This is when most people ask if they can just have C back.
You know, it's interesting. I've been programming with Python for about 6 years now. I've also picked up Javascript, SQL, bash, and PHP along the way. I'm always gaining a little bit of C knowledge here and there when writing C extensions for my Python applications. I'm a fairly experienced programmer at this point. To the point:
I tried picking up Go one day because I was hearing so much about how it could replace Python as network glue code with better performance and reliable concurrency. I can't really validate or invalidate those claims. That said, I found Go to be sort of difficult. The syntax is really simple. Compiling is really simple. Concurrency is even simple. However, need to do something in a different way than Go decides is correct? Well, you can't. It won't even compile. The difficulty in Go is in learning about what the compiler thinks is OK. I don't really like that. You don't really know if your code will work until you compile. Basically, I just think Go isn't really flexible enough for modern programming. I find that Nim can do Go's job better than Go can for my use cases anyways.

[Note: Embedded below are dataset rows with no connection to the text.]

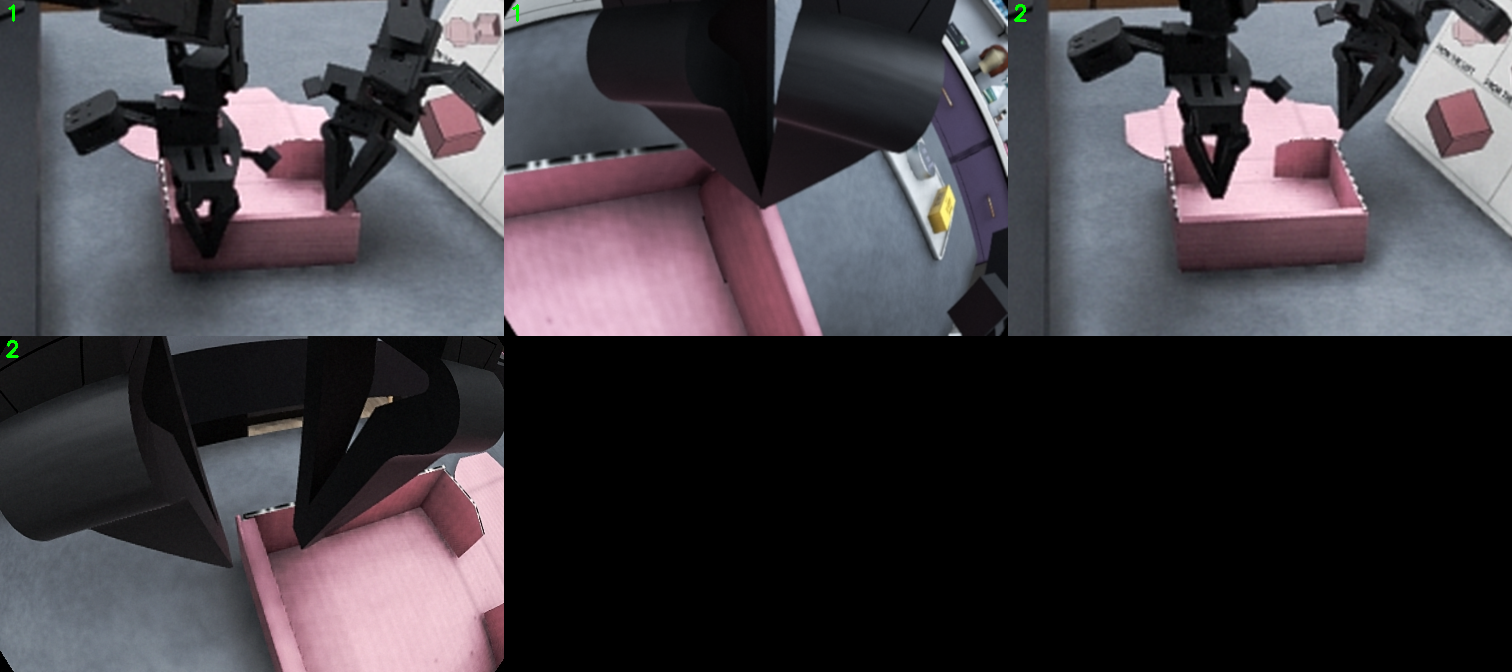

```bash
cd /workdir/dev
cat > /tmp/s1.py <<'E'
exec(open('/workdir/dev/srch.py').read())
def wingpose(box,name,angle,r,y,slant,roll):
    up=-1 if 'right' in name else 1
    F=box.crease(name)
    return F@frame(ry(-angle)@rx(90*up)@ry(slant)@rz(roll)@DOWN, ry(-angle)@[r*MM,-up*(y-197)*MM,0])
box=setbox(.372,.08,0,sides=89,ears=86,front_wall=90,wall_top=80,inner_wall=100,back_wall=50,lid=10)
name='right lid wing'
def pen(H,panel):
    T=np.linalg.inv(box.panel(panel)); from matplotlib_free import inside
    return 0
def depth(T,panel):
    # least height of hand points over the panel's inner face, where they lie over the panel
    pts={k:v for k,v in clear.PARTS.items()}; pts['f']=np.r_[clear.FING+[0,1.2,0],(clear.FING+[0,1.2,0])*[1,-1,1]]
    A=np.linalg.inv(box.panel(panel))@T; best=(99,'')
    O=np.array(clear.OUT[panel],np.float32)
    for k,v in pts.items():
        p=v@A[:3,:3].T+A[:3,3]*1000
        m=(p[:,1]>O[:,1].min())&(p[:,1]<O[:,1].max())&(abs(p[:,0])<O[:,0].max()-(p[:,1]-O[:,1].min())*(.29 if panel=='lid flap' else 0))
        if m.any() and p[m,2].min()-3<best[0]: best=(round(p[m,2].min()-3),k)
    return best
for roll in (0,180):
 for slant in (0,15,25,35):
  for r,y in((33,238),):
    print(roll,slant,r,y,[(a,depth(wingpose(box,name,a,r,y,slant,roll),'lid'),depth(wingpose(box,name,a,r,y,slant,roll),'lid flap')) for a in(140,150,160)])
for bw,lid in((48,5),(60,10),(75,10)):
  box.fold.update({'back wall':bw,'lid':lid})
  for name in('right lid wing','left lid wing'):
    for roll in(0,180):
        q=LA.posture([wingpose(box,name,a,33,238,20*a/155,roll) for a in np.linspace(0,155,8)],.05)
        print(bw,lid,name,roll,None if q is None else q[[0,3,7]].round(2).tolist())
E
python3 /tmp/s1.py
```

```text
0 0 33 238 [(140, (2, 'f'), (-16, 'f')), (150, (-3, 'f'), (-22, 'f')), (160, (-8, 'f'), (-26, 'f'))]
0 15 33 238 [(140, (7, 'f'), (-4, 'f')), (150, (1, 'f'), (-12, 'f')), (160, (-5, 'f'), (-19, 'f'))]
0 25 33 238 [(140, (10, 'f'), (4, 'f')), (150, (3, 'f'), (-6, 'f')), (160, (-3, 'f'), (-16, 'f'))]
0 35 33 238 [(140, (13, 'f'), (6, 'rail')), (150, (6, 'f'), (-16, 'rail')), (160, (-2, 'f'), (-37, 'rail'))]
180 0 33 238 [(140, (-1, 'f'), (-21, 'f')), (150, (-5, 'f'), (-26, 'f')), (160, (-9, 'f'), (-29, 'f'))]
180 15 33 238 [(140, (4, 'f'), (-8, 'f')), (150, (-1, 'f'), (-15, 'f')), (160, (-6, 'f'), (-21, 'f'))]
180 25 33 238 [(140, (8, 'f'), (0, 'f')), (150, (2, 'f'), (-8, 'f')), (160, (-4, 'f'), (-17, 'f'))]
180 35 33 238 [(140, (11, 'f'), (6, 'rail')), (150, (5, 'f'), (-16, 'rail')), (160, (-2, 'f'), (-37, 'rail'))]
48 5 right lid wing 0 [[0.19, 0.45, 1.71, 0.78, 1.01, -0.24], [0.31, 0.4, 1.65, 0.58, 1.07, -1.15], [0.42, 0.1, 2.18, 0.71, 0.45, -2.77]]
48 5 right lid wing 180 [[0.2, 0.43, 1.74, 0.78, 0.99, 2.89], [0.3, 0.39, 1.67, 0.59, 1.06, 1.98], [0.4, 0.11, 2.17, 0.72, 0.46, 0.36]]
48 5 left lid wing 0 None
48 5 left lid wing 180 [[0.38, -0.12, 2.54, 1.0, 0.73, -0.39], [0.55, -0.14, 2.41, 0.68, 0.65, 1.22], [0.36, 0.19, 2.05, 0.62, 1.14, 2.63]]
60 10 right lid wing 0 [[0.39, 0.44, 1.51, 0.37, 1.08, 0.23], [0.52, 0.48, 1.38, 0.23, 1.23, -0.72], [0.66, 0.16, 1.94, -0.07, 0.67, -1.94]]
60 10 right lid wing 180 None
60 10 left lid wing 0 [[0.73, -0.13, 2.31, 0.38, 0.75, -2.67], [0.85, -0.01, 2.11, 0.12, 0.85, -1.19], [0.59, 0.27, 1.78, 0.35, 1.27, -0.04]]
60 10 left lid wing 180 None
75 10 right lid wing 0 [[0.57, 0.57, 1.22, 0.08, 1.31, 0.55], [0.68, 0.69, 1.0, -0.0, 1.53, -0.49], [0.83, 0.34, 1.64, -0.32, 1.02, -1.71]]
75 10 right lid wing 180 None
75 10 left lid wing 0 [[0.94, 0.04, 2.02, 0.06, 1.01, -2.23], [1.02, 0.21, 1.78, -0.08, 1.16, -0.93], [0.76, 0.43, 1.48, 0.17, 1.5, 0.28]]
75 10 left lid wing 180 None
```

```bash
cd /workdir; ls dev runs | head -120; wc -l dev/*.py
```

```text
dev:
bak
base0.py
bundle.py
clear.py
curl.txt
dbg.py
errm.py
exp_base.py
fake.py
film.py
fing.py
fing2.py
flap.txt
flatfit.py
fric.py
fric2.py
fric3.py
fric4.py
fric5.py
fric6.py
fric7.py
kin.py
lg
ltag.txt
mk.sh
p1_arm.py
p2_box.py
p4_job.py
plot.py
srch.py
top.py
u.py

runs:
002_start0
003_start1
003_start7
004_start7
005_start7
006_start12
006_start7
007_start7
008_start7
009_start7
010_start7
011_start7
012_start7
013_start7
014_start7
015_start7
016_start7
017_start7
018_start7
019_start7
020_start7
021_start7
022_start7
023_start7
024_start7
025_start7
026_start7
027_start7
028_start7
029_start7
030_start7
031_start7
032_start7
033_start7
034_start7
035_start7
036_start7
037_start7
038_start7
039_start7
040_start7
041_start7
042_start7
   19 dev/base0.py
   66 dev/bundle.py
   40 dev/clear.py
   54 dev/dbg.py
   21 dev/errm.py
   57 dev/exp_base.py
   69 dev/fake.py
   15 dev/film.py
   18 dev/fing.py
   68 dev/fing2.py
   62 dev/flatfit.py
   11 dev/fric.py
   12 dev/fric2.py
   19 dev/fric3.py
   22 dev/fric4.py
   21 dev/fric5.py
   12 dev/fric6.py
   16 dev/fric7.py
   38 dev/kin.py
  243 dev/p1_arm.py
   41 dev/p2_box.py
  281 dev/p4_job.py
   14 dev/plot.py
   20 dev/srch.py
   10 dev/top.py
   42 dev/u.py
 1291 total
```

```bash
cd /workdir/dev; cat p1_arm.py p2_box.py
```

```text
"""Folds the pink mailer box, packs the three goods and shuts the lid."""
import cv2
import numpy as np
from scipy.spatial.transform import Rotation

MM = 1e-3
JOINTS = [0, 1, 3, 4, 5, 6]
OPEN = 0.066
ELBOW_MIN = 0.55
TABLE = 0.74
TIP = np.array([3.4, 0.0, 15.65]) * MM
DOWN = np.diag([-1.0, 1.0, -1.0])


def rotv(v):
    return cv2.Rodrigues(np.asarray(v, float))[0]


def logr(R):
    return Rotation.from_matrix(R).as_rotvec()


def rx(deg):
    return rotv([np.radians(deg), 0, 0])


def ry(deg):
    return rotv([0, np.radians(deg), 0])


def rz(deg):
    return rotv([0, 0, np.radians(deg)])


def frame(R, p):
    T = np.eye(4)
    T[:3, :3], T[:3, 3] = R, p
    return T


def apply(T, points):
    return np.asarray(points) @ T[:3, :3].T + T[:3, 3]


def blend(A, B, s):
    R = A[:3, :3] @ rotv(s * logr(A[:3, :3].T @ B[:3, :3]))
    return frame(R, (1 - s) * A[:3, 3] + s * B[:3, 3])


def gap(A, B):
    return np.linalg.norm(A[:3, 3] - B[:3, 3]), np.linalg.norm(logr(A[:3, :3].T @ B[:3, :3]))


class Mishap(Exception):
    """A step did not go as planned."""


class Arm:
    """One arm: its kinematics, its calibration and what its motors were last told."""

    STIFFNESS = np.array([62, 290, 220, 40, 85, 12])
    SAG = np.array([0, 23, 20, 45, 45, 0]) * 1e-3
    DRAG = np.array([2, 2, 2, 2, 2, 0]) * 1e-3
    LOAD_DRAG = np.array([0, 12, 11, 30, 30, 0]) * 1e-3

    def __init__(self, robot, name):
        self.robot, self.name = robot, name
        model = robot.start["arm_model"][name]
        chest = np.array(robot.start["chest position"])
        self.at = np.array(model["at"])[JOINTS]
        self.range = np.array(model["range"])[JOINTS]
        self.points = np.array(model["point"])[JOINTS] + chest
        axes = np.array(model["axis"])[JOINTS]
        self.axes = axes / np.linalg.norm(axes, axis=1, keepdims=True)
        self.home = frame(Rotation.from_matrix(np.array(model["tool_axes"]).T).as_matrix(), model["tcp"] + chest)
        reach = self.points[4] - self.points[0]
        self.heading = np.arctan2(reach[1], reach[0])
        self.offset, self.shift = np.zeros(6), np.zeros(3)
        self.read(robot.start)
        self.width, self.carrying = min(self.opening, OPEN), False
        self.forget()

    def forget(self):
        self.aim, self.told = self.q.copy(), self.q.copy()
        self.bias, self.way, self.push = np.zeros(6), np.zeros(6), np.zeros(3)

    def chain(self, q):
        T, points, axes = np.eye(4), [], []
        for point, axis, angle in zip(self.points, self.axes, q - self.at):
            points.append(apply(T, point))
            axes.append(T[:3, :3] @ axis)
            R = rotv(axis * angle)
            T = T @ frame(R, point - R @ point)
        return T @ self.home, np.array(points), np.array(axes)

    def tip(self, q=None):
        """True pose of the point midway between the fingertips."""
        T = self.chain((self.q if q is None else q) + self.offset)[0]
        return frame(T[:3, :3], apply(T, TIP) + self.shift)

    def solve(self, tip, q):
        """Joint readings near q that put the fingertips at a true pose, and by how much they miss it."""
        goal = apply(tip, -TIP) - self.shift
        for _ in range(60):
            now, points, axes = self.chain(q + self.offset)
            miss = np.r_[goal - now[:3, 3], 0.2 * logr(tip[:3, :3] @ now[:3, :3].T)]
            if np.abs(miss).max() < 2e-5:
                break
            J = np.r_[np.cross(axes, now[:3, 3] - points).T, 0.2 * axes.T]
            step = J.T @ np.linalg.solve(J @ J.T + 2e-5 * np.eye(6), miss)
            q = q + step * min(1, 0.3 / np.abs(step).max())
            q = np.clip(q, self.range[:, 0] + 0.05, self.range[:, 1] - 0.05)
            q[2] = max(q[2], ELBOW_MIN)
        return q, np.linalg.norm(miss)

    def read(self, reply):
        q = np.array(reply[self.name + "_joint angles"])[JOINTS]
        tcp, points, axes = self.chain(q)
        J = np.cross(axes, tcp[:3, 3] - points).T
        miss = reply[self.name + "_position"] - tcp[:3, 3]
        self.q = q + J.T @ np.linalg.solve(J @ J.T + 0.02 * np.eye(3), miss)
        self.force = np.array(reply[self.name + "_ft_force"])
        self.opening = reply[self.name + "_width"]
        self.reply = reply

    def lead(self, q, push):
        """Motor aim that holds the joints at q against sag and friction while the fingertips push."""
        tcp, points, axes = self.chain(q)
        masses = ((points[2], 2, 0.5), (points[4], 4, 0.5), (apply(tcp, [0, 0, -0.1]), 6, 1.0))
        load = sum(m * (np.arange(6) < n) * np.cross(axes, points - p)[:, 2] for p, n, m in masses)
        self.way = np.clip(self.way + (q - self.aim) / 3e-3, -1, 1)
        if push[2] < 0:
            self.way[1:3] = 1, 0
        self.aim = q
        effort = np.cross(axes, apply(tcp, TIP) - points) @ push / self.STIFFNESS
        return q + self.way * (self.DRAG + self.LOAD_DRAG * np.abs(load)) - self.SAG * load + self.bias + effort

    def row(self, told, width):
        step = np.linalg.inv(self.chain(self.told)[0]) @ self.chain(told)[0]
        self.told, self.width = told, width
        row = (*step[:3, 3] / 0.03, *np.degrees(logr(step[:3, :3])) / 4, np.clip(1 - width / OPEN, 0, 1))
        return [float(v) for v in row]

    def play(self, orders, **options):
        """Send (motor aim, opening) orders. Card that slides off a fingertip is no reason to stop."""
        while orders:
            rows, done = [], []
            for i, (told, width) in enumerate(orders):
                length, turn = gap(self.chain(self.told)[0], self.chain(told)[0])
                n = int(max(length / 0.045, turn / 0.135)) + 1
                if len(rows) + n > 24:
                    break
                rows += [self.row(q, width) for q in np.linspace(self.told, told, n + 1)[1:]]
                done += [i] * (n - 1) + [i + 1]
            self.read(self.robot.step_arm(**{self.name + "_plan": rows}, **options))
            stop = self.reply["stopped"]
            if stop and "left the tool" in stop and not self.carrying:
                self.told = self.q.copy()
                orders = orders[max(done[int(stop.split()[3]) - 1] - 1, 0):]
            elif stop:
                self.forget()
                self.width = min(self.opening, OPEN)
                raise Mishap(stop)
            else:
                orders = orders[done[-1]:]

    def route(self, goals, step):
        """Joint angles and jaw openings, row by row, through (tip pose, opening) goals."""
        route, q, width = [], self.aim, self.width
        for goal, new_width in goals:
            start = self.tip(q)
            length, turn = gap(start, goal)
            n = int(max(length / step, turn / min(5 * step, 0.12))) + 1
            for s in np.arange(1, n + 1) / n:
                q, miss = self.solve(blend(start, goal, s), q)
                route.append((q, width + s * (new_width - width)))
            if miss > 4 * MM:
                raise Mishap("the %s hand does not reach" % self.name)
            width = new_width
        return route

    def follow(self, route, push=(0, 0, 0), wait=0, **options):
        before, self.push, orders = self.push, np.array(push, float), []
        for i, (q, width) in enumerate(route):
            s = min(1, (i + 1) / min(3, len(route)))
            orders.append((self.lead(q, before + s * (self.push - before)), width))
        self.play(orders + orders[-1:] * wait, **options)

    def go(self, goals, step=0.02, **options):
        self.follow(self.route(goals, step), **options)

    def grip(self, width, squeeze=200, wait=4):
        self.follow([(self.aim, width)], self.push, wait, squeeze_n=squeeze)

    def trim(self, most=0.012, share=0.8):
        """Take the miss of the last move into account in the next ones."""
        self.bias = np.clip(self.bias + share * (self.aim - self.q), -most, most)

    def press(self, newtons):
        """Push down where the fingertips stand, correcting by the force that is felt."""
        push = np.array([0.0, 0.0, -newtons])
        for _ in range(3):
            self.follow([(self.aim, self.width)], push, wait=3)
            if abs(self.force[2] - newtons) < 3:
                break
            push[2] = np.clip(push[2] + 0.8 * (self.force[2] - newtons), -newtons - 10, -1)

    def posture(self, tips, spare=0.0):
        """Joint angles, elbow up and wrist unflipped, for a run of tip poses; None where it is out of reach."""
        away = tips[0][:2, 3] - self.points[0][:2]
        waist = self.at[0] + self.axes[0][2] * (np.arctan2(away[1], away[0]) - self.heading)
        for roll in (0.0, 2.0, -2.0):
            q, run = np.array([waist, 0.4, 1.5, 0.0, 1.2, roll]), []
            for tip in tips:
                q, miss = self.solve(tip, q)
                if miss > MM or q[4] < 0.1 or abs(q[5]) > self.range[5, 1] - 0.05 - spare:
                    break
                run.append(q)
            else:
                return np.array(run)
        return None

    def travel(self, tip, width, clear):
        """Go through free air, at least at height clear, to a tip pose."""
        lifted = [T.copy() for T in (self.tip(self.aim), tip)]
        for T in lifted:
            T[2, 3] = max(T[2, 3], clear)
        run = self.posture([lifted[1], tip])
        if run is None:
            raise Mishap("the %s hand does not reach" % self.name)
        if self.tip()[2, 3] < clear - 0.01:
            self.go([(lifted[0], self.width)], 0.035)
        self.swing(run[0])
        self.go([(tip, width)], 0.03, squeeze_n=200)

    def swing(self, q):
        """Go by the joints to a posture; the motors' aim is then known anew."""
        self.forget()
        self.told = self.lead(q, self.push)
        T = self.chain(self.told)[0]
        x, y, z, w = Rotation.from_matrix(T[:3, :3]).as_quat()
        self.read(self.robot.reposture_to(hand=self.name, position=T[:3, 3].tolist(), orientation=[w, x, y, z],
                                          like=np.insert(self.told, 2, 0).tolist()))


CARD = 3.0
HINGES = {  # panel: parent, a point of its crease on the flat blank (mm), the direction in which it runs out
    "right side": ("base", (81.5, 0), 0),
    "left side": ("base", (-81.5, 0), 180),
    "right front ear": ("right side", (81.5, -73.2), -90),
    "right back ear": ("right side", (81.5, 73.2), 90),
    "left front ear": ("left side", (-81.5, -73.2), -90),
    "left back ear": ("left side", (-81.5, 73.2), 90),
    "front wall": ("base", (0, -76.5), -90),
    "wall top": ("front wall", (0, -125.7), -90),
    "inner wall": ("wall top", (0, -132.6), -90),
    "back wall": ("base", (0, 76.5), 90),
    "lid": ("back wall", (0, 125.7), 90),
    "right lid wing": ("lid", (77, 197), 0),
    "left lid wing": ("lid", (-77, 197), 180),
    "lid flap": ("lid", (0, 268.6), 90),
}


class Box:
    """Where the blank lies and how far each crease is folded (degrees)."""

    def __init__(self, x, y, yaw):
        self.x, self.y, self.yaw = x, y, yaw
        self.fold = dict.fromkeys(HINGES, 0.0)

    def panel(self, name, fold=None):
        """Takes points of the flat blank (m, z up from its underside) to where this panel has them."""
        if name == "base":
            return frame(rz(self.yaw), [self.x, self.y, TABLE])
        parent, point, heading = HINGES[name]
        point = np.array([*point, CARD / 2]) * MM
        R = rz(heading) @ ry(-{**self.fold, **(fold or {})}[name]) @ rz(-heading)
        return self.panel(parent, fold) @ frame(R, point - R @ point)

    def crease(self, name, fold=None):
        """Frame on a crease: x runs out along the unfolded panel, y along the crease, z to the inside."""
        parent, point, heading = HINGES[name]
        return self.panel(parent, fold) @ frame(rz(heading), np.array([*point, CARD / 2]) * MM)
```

I think this is similar to what people think about the type system in Haskell or the borrow checker in Rust. With every higher level language comes new things to learn and obey.
This is true in every text-based programming language. s/compile/execute/ for interpreted or repl-based languages.
Will Nim be as versatile and solid as Go in the future? Hard to predict but i would say no. You need a solid financial backing and certain amount of adoption where people actually write software that makes them money.
Pardon me and no offense, but it sounds like you are hitting the 'statically typed language' boundary.. all of the others you mention are fairly loose and dynamic. Go & C, not so much. It sounds like your use of C has been library code, which presumably is more 'data processing' oriented and so doesn't require much structure or control of process/runtime/etc.. which is where you will run into this stuff on the c side..
This is why I moved from c/c++ into dynamic languages to start with.. that said, as I grow more sophisticated and can 'deal' with the typing/lower 'machine' level control, the more I can understand other tools.. even C++! ..
i mention this because each layer of abstraction is there for a reason.. best to view with a fresh pair of eyes imho
You are supposed to "compile on save".
The namespace issues are unfortunately a lot tougher to address.
I get the feeling that the Go runtime doesn't do the same.
Note that you'd run into this bug within any multithreaded process, whether the code was written in go, Java, c, or whatever.
I really don't think this is a language design issue but clearly if you want absolute control you can't get that with the Go run-time.
It's true the Go runtime could give users more control over goroutine and thread scheduling but that would kind of defeat the purpose of not needing to know about it and having Goroutines as the only flexible unit of concurrency.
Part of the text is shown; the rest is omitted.